Medical Malpractice Damage Caps Ruled Unconstitutional

With the increase in health care costs, much discussion has been held regarding the impact of medical malpractice cases upon the cost of health care. Medical malpractice insurers repeatedly argue that medical malpractice lawsuits are driving up the cost of liability insurance for the doctors and hospitals, which in turn force doctors to practice elsewhere or quit practicing all together. Medical malpractice insurers also argue that the increased cost in liability insurance must be passed on to the patient, thus driving up the cost of health-care. Numerous studies on this issue have shown that caps on medical malpractice awards do not impact the cost of health care or malpractice insurance. Despite the “medical malpractice” crisis, insurers continue to report record profits.

Recently, Oregonians narrowly rejected a ballot measure which capped damages in medical malpractice cases. As indicated by the article below, similar caps have been ruled unconstitutional in other states. What proponents of damage caps fail to recognize is that medical negligence continues to cause severe injury and death resulting in millions of dollars in economic loss for future medical care and lost wages without even addressing pain and suffering caused by such negligence. Civil jury trials are the only method by which injured parties can seek compensation. Damage caps bind the hands of juries to administer justice thereby nullifying the jury system.

Judge rules malpractice law unconstitutional
By Adam Jadhav

Reopening a statewide political controversy, a Cook County judge ruled today that limiting how much a doctor or hospital could be forced to pay in a medical malpractice suit is unconstitutional. MORE
Download a 10-page PDF of the judge’s decision

The judge’s ruling strikes down landmark medmal litigation reform legislation enacted by the legislature in 2005. Supporters said the reforms were necessary to curtail massive lawsuit awards that insurance companies blamed for rising insurance costs. Critics said the lawsuits were the scapegoat as insurance companies tried to justify profits.

The law contained a package of reforms, including rules aimed at opening the medmal insurance industry to competition and allowing the state to deny excessive malpractice insurance rate increases.
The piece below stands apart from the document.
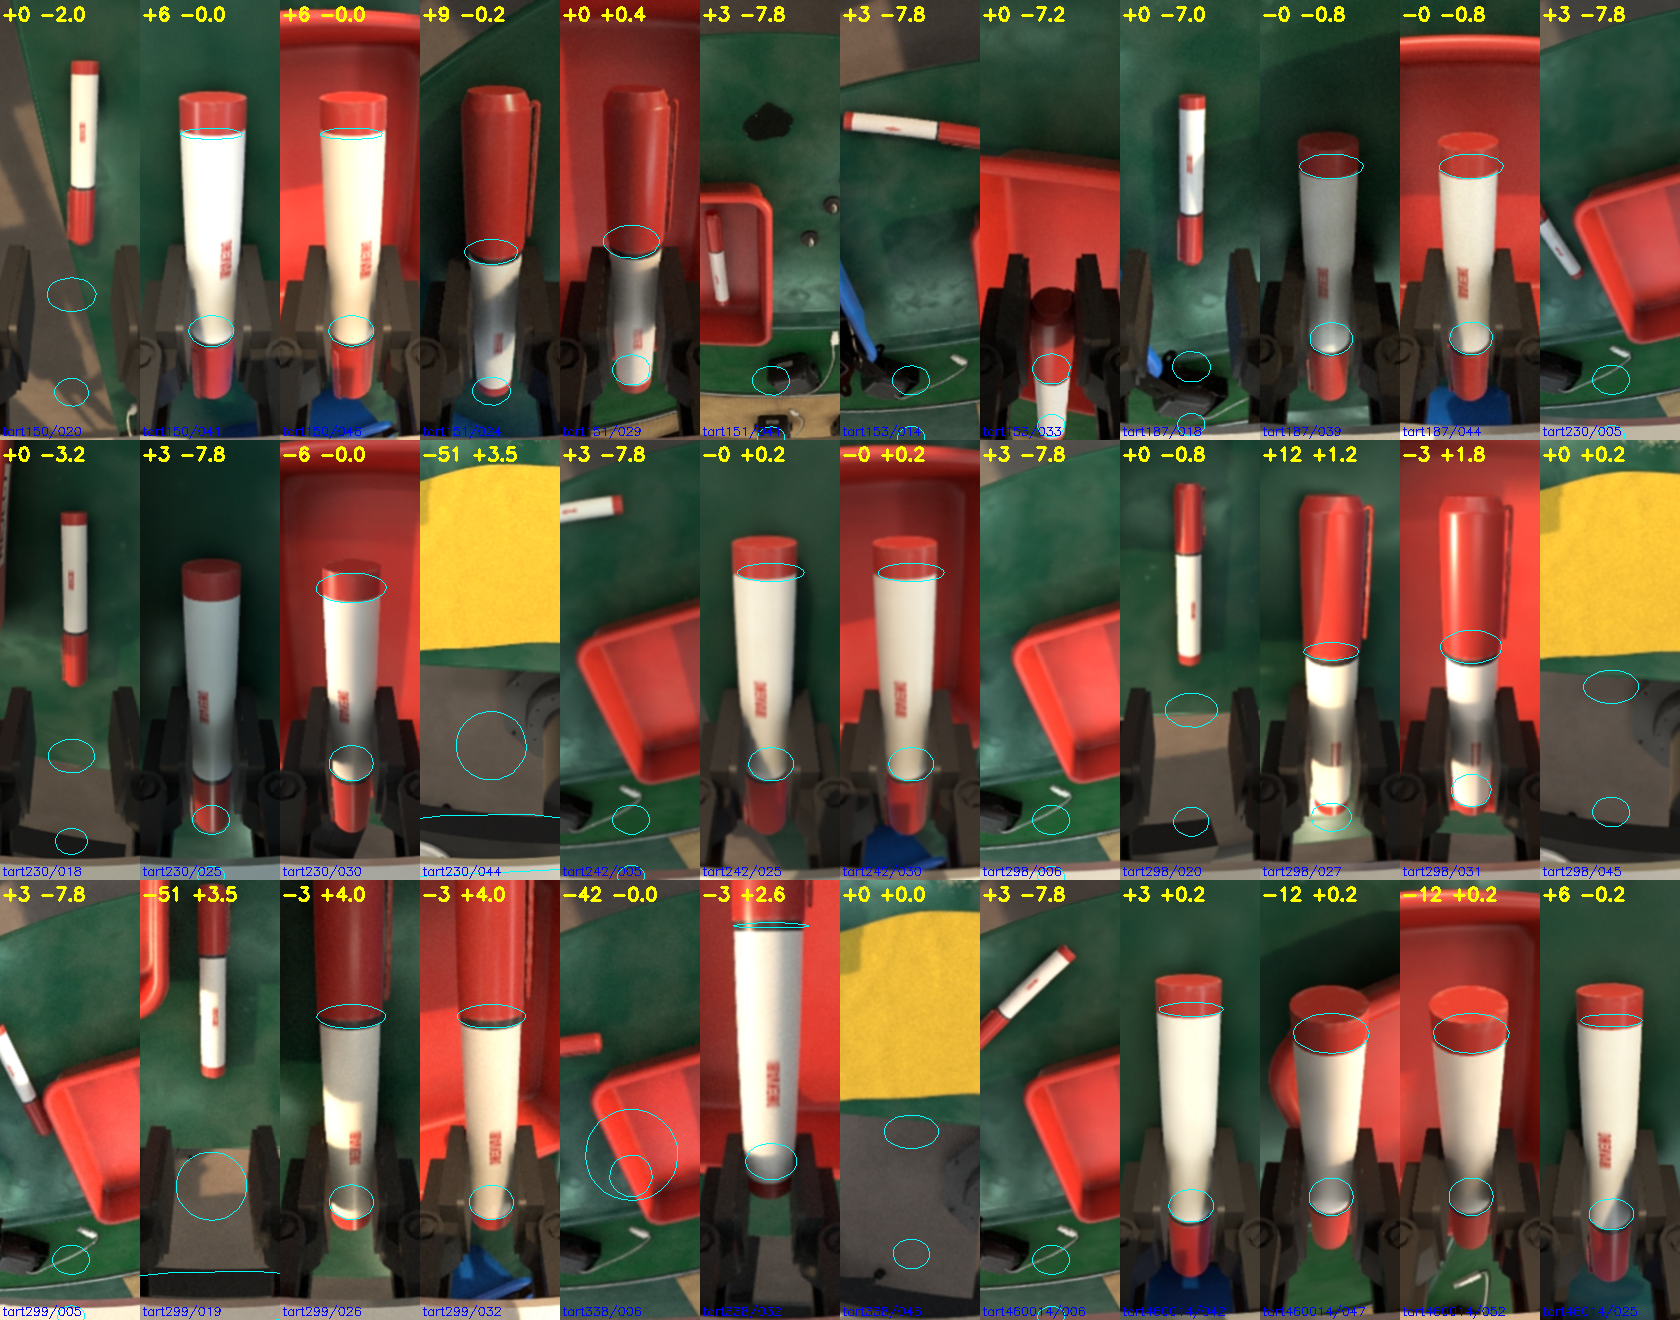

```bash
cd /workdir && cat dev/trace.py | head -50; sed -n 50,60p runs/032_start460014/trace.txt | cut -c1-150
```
State officials and even some insurance companies say those changes are working.

But the most embattled provision capped noneconomic damages — so-called pain and suffering awards — at $500,000 for doctors and $1 million for hospitals. Almost immediately both trial lawyers and tort reform groups predicted that portion of the law would be challenged.

The constitutional challenge came in a 2006 Cook County lawsuit alleging a that a botched delivery left an infant with severe brain damage. Judge Joan Larsen ruled Tuesday that the caps violate the constitution by allowing the legislature control over a judge’s ability to award damages.

Though Larsen only ruled on the constitutionality of the damage caps, she struck down the entire law.

Groups representing insurers, physicians and hospitals were all quick to denounce the ruling as bad for Illinois doctors and patients. Meanwhile consumer groups and trial lawyers praised the decision as removing an unfair limitation on the civil justice system.

Supporters of the law vowed to appeal though the state Supreme Court has struck down similar damage caps in the past.